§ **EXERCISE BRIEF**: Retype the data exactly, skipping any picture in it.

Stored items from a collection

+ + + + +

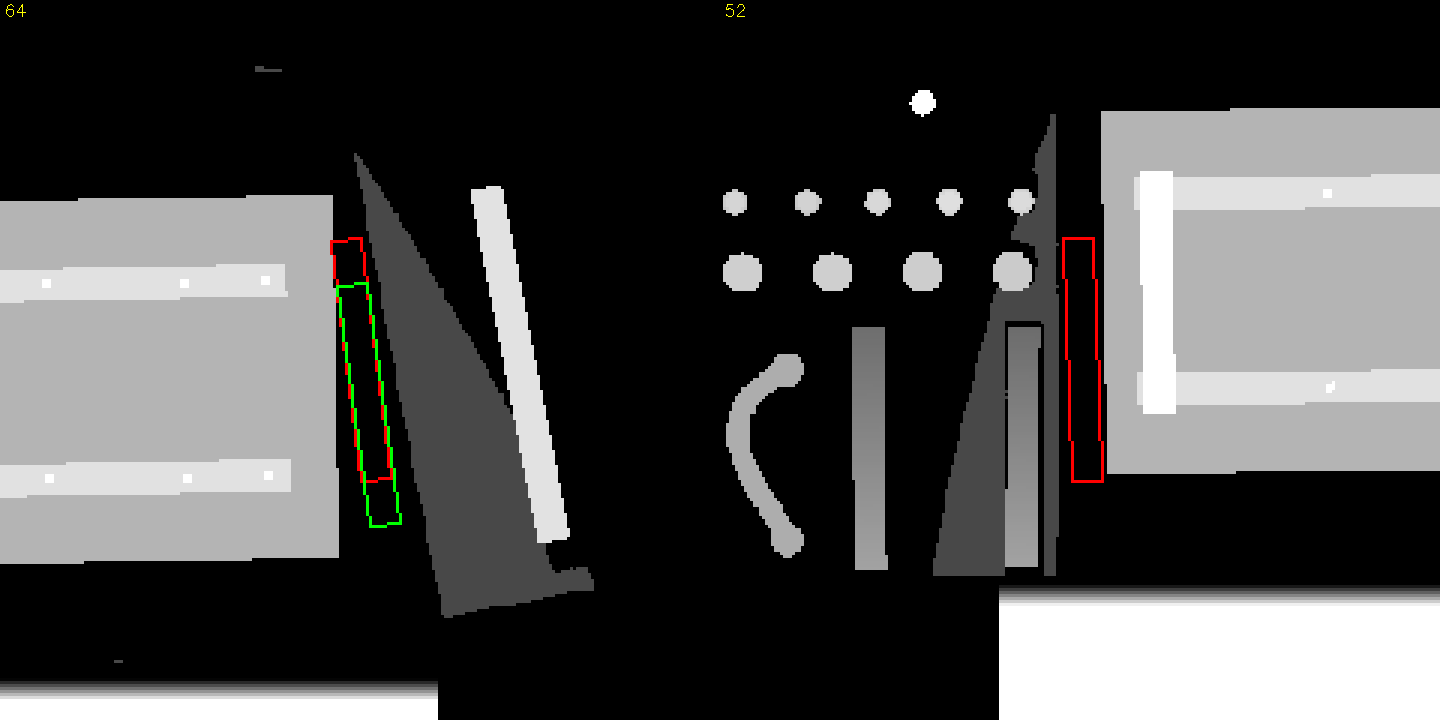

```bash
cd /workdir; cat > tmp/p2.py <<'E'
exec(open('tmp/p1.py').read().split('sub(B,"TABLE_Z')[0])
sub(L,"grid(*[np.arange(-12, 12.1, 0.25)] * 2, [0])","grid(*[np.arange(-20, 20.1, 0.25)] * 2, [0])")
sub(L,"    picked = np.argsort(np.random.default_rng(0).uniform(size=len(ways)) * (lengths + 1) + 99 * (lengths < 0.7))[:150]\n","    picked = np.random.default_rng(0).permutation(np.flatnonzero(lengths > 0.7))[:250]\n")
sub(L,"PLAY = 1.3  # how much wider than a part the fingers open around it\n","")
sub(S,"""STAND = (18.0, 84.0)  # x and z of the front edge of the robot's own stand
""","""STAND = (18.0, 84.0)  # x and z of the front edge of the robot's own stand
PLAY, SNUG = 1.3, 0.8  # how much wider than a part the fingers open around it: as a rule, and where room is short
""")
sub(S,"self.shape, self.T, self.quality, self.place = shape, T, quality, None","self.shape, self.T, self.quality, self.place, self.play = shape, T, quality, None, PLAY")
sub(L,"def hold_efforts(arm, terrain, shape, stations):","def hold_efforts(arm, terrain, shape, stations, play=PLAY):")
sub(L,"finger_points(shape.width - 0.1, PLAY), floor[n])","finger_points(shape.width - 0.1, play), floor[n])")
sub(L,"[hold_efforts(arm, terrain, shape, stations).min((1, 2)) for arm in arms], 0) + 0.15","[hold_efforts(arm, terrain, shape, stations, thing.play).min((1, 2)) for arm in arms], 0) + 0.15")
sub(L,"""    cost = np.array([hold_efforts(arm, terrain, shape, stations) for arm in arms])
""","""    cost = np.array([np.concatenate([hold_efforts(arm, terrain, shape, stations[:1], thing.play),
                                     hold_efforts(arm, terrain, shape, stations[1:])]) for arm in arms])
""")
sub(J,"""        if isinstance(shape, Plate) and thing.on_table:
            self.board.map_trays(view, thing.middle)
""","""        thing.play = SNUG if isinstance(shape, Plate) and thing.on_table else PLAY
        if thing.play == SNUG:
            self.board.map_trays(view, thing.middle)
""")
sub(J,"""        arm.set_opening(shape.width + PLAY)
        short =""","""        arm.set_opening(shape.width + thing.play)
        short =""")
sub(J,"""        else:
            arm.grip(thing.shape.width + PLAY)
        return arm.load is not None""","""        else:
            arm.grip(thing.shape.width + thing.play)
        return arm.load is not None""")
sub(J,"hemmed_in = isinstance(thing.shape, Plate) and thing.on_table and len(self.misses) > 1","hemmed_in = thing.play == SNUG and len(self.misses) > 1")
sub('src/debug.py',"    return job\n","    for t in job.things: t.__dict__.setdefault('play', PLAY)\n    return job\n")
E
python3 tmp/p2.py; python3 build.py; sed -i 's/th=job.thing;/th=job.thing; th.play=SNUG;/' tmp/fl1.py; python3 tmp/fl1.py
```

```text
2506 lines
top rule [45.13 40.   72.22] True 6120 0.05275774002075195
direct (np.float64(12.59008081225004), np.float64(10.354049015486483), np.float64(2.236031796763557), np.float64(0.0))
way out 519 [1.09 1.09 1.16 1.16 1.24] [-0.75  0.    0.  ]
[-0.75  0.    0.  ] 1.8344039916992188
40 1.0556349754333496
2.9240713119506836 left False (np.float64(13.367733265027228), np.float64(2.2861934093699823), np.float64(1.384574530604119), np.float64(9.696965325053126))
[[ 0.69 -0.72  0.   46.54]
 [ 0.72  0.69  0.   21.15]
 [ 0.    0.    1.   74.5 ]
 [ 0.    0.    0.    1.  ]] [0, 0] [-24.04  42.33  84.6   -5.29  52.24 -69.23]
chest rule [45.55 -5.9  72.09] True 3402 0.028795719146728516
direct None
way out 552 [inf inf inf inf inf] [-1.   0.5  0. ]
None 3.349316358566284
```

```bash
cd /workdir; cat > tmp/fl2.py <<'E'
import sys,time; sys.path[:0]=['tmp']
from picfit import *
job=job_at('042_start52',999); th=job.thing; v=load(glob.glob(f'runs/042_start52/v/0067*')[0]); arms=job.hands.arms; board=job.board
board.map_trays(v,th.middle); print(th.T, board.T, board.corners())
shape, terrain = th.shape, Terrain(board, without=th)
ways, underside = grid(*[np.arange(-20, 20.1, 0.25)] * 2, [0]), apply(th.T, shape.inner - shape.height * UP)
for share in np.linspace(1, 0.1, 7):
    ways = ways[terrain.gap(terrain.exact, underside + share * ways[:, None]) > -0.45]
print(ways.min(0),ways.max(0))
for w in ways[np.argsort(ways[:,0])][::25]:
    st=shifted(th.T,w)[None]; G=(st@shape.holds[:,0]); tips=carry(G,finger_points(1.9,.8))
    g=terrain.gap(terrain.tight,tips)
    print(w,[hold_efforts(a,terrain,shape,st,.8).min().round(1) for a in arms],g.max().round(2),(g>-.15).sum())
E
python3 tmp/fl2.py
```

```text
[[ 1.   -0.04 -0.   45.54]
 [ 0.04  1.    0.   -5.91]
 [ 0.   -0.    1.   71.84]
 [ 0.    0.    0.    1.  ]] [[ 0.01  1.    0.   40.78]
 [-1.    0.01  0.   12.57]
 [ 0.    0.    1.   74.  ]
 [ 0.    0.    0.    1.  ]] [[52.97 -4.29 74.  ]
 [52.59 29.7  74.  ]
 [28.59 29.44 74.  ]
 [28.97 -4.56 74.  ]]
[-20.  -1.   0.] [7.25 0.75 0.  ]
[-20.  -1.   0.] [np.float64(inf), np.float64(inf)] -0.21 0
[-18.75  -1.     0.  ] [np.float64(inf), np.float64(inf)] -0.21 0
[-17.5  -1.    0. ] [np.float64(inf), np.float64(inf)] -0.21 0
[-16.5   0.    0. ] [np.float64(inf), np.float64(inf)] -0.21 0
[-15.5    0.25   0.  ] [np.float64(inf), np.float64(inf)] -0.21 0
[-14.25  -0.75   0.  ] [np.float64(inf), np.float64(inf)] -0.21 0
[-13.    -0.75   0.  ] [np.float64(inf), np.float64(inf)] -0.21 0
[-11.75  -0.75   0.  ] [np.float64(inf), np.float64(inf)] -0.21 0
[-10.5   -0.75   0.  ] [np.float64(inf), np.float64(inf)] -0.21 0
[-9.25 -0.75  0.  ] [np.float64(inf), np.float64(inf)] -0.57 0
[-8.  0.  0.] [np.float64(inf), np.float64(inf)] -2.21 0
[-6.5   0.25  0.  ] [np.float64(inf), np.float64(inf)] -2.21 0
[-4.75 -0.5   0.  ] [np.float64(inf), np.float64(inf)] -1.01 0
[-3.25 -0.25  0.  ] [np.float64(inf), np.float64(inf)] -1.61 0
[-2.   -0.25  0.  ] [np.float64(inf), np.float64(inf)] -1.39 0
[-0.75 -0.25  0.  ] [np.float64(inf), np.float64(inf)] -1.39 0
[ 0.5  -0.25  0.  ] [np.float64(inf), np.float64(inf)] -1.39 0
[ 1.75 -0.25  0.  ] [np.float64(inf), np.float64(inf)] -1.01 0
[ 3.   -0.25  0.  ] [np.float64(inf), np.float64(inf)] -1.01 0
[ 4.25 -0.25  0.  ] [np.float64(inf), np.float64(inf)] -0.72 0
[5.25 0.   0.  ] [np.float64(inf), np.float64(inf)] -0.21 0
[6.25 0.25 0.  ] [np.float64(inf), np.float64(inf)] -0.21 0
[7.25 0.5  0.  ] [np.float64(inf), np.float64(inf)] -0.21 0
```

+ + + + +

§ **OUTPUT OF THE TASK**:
```bash
cd /workdir; cat > tmp/p2.py <<'E'
exec(open('tmp/p1.py').read().split('sub(B,"TABLE_Z')[0])
sub(L,"grid(*[np.arange(-12, 12.1, 0.25)] * 2, [0])","grid(*[np.arange(-20, 20.1, 0.25)] * 2, [0])")
sub(L,"    picked = np.argsort(np.random.default_rng(0).uniform(size=len(ways)) * (lengths + 1) + 99 * (lengths < 0.7))[:150]\n","    picked = np.random.default_rng(0).permutation(np.flatnonzero(lengths > 0.7))[:250]\n")
sub(L,"PLAY = 1.3  # how much wider than a part the fingers open around it\n","")
sub(S,"""STAND = (18.0, 84.0)  # x and z of the front edge of the robot's own stand
""","""STAND = (18.0, 84.0)  # x and z of the front edge of the robot's own stand
PLAY, SNUG = 1.3, 0.8  # how much wider than a part the fingers open around it: as a rule, and where room is short
""")
sub(S,"self.shape, self.T, self.quality, self.place = shape, T, quality, None","self.shape, self.T, self.quality, self.place, self.play = shape, T, quality, None, PLAY")
sub(L,"def hold_efforts(arm, terrain, shape, stations):","def hold_efforts(arm, terrain, shape, stations, play=PLAY):")
sub(L,"finger_points(shape.width - 0.1, PLAY), floor[n])","finger_points(shape.width - 0.1, play), floor[n])")
sub(L,"[hold_efforts(arm, terrain, shape, stations).min((1, 2)) for arm in arms], 0) + 0.15","[hold_efforts(arm, terrain, shape, stations, thing.play).min((1, 2)) for arm in arms], 0) + 0.15")
sub(L,"""    cost = np.array([hold_efforts(arm, terrain, shape, stations) for arm in arms])
""","""    cost = np.array([np.concatenate([hold_efforts(arm, terrain, shape, stations[:1], thing.play),
                                     hold_efforts(arm, terrain, shape, stations[1:])]) for arm in arms])
""")
sub(J,"""        if isinstance(shape, Plate) and thing.on_table:
            self.board.map_trays(view, thing.middle)
""","""        thing.play = SNUG if isinstance(shape, Plate) and thing.on_table else PLAY
        if thing.play == SNUG:
            self.board.map_trays(view, thing.middle)
""")
sub(J,"""        arm.set_opening(shape.width + PLAY)
        short =""","""        arm.set_opening(shape.width + thing.play)
        short =""")
sub(J,"""        else:
            arm.grip(thing.shape.width + PLAY)
        return arm.load is not None""","""        else:
            arm.grip(thing.shape.width + thing.play)
        return arm.load is not None""")
sub(J,"hemmed_in = isinstance(thing.shape, Plate) and thing.on_table and len(self.misses) > 1","hemmed_in = thing.play == SNUG and len(self.misses) > 1")
sub('src/debug.py',"    return job\n","    for t in job.things: t.__dict__.setdefault('play', PLAY)\n    return job\n")
E
python3 tmp/p2.py; python3 build.py; sed -i 's/th=job.thing;/th=job.thing; th.play=SNUG;/' tmp/fl1.py; python3 tmp/fl1.py
```

```text
2506 lines
top rule [45.13 40.   72.22] True 6120 0.05275774002075195
direct (np.float64(12.59008081225004), np.float64(10.354049015486483), np.float64(2.236031796763557), np.float64(0.0))
way out 519 [1.09 1.09 1.16 1.16 1.24] [-0.75  0.    0.  ]
[-0.75  0.    0.  ] 1.8344039916992188
40 1.0556349754333496
2.9240713119506836 left False (np.float64(13.367733265027228), np.float64(2.2861934093699823), np.float64(1.384574530604119), np.float64(9.696965325053126))
[[ 0.69 -0.72  0.   46.54]
 [ 0.72  0.69  0.   21.15]
 [ 0.    0.    1.   74.5 ]
 [ 0.    0.    0.    1.  ]] [0, 0] [-24.04  42.33  84.6   -5.29  52.24 -69.23]
chest rule [45.55 -5.9  72.09] True 3402 0.028795719146728516
direct None
way out 552 [inf inf inf inf inf] [-1.   0.5  0. ]
None 3.349316358566284
```

```bash
cd /workdir; cat > tmp/fl2.py <<'E'
import sys,time; sys.path[:0]=['tmp']
from picfit import *
job=job_at('042_start52',999); th=job.thing; v=load(glob.glob(f'runs/042_start52/v/0067*')[0]); arms=job.hands.arms; board=job.board
board.map_trays(v,th.middle); print(th.T, board.T, board.corners())
shape, terrain = th.shape, Terrain(board, without=th)
ways, underside = grid(*[np.arange(-20, 20.1, 0.25)] * 2, [0]), apply(th.T, shape.inner - shape.height * UP)
for share in np.linspace(1, 0.1, 7):
    ways = ways[terrain.gap(terrain.exact, underside + share * ways[:, None]) > -0.45]
print(ways.min(0),ways.max(0))
for w in ways[np.argsort(ways[:,0])][::25]:
    st=shifted(th.T,w)[None]; G=(st@shape.holds[:,0]); tips=carry(G,finger_points(1.9,.8))
    g=terrain.gap(terrain.tight,tips)
    print(w,[hold_efforts(a,terrain,shape,st,.8).min().round(1) for a in arms],g.max().round(2),(g>-.15).sum())
E
python3 tmp/fl2.py
```

```text
[[ 1.   -0.04 -0.   45.54]
 [ 0.04  1.    0.   -5.91]
 [ 0.   -0.    1.   71.84]
 [ 0.    0.    0.    1.  ]] [[ 0.01  1.    0.   40.78]
 [-1.    0.01  0.   12.57]
 [ 0.    0.    1.   74.  ]
 [ 0.    0.    0.    1.  ]] [[52.97 -4.29 74.  ]
 [52.59 29.7  74.  ]
 [28.59 29.44 74.  ]
 [28.97 -4.56 74.  ]]
[-20.  -1.   0.] [7.25 0.75 0.  ]
[-20.  -1.   0.] [np.float64(inf), np.float64(inf)] -0.21 0
[-18.75  -1.     0.  ] [np.float64(inf), np.float64(inf)] -0.21 0
[-17.5  -1.    0. ] [np.float64(inf), np.float64(inf)] -0.21 0
[-16.5   0.    0. ] [np.float64(inf), np.float64(inf)] -0.21 0
[-15.5    0.25   0.  ] [np.float64(inf), np.float64(inf)] -0.21 0
[-14.25  -0.75   0.  ] [np.float64(inf), np.float64(inf)] -0.21 0
[-13.    -0.75   0.  ] [np.float64(inf), np.float64(inf)] -0.21 0
[-11.75  -0.75   0.  ] [np.float64(inf), np.float64(inf)] -0.21 0
[-10.5   -0.75   0.  ] [np.float64(inf), np.float64(inf)] -0.21 0
[-9.25 -0.75  0.  ] [np.float64(inf), np.float64(inf)] -0.57 0
[-8.  0.  0.] [np.float64(inf), np.float64(inf)] -2.21 0
[-6.5   0.25  0.  ] [np.float64(inf), np.float64(inf)] -2.21 0
[-4.75 -0.5   0.  ] [np.float64(inf), np.float64(inf)] -1.01 0
[-3.25 -0.25  0.  ] [np.float64(inf), np.float64(inf)] -1.61 0
[-2.   -0.25  0.  ] [np.float64(inf), np.float64(inf)] -1.39 0
[-0.75 -0.25  0.  ] [np.float64(inf), np.float64(inf)] -1.39 0
[ 0.5  -0.25  0.  ] [np.float64(inf), np.float64(inf)] -1.39 0
[ 1.75 -0.25  0.  ] [np.float64(inf), np.float64(inf)] -1.01 0
[ 3.   -0.25  0.  ] [np.float64(inf), np.float64(inf)] -1.01 0
[ 4.25 -0.25  0.  ] [np.float64(inf), np.float64(inf)] -0.72 0
[5.25 0.   0.  ] [np.float64(inf), np.float64(inf)] -0.21 0
[6.25 0.25 0.  ] [np.float64(inf), np.float64(inf)] -0.21 0
[7.25 0.5  0.  ] [np.float64(inf), np.float64(inf)] -0.21 0
```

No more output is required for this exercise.